Os teólogos recorrem cada vez mais aos Pais da Igreja para verificar se suas crenças corroboram com o que sempre foi crido pela Igreja, pois não é digna de confiança uma doutrina que se apresenta como novidade.
Podemos afirmar que se uma doutrina é verdadeira, já era há 2000 anos, e, portanto, deve ser encontrada (pelo menos implicitamente) nos Apóstolos e Pais da Igreja. Recorrer a eles é uma boa maneira de resolver algumas confusões doutrinárias.
No séc XVI, os protestantes alegaram (e muitos alegam ainda hoje) que a Igreja Católica havia inventado vários dogmas. Entre os dogmas supostamente inventados pela Igreja estava o da Transubstanciação (a crença de que, na Santa Ceia, o pão e o vinho se transformam realmente no corpo e sangue de Cristo).
São Irineu de Lyon (séc II), discípulo de São Policarpo de Esmirna, que por sua vez foi de discípulo do Apóstolo São João, escreveu uma refutação a uma heresia de sua época conhecida por gnosticismo; a obra recebeu o título de Adversus Haereses (Contra as Heresias). Nessa obra, S. Irineu combate as ideias erradas do gnosticismo sobre Deus e sobre a matéria. Os gnósticos diziam que a matéria era, em si mesma, impura, e chegavam a negar a própria encarnação de Cristo.
A resposta de Irineu aos hereges gnósticos pode nos ajudar na questão da transubstanciação, pois, ao defender a encarnação de Nosso Senhor, S.Irineu acabou deixando para nós um registro fiel do que a Igreja antiga cria acerca do Pão e Vinho consagrados. As partes em negrito referem-se especificamente a Eucaristia:
IV.18,5. Como ainda podem afirmar que a carne se corrompe e não pode participar da vida, quando ela se alimenta do corpo e do sangue do Senhor? Então, ou mudam sua maneira de pensar ou se abstenham de oferecer as ofertas de que falamos acima. Quanto a nós, nossa maneira de pensar está de acordo com a Eucaristia e a Eucaristia confirma nossa doutrina. Pois lhe oferecemos o que já é seu, proclamando, como é justo, a comunhão e a unidade da carne e do Espírito. Assim como o pão que vem da terra, ao receber a invocação de Deus, já não é pão comum, mas a Eucaristia, feita de dois elementos, o terreno e o celeste, do mesmo modo os nossos corpos, por receberem a Eucaristia, já não são corruptíveis por terem a esperança da ressurreição. […]

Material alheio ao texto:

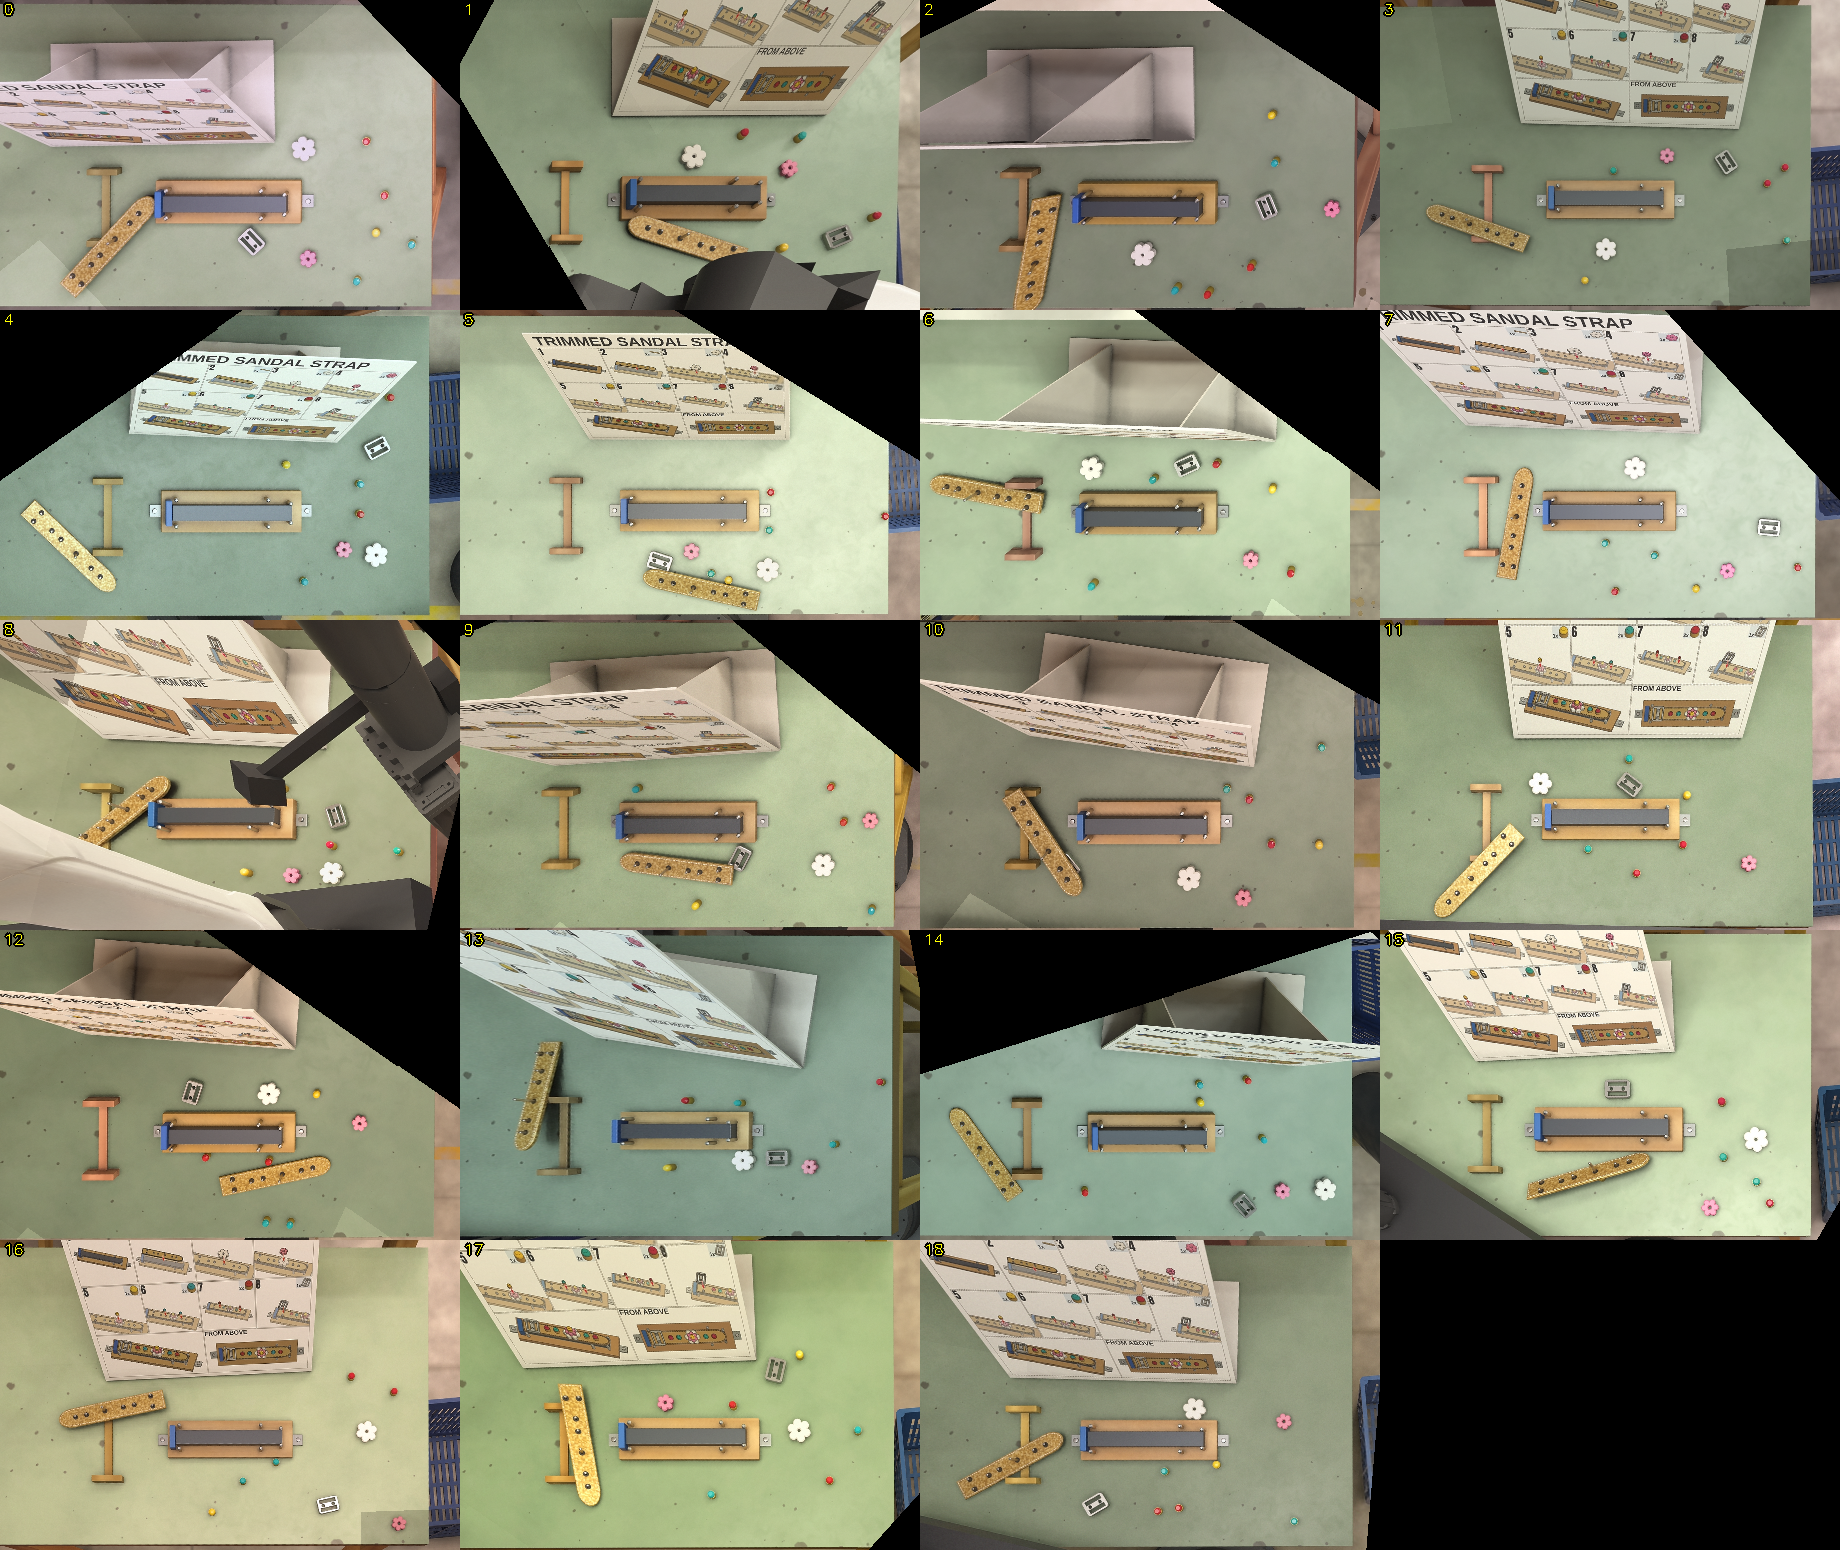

V.2,2. Estultos, completamente, os que rejeitam toda a economia de Deus, negam a salvação da carne, desprezam a sua regeneração, declarando ser ela incapaz de receber a incorruptibilidade. Mas se esta não se salva, então nem o Senhor nos resgatou no seu sangue, nem o cálice eucarístico é comunhão de seu sangue, nem o pão que partimos é a comunhão com seu corpo. […]
V.2,3. Se, portanto, o cálice que foi misturado e o pão que foi produzido recebem a palavra de Deus e se tornam a Eucaristia, isto é, o sangue e o corpo de Cristo, e se por eles cresce e se fortifica a substância da nossa carne, como podem pretender que a carne seja incapaz de receber o dom de Deus, que consiste na vida eterna, quando ela é alimentada pelo sangue e pelo corpo de Cristo, e é membro deste corpo? […] Como a cepa de videira plantada na terra frutifica no seu tempo e o grão de trigo caindo na terra, decompondo-se, ressurge multiplicado pelo Espírito de Deus que sustenta todas as coisas e que, pela inteligência, são postas ao serviço dos homens e, recebendo a palavra de Deus, se tornam eucaristia, isto é, o corpo e o sangue de Cristo, da mesma forma os nossos corpos, alimentados por esta eucaristia, depois de ser depostos na terra e se terem decomposto, ressuscitarão, no seu tempo, quando o Verbo de Deus os fará ressuscitar para a glória de Deus Pai, porque ele dará a imortalidade ao que é mortal e a incorruptibilidade ao que é corruptível, pois o poder de Deus se manifesta na fraqueza.
Tão forte é a crença de Irineu na Eucaristia, que ele a associa à promessa escatológica da ressurreição da carne. O argumento dele é muito forte: se vocês, gnósticos, crêem que a matéria é impura, porque continuam crendo na Eucaristia? Ou seja, a crença na Eucaristia era assunto perene em toda cristandade da época.
Vale lembrar que nesse período a Igreja estava sendo perseguida pelo Império Romano. Constantino aparece apenas 150 anos depois de Irineu escrever essa obra.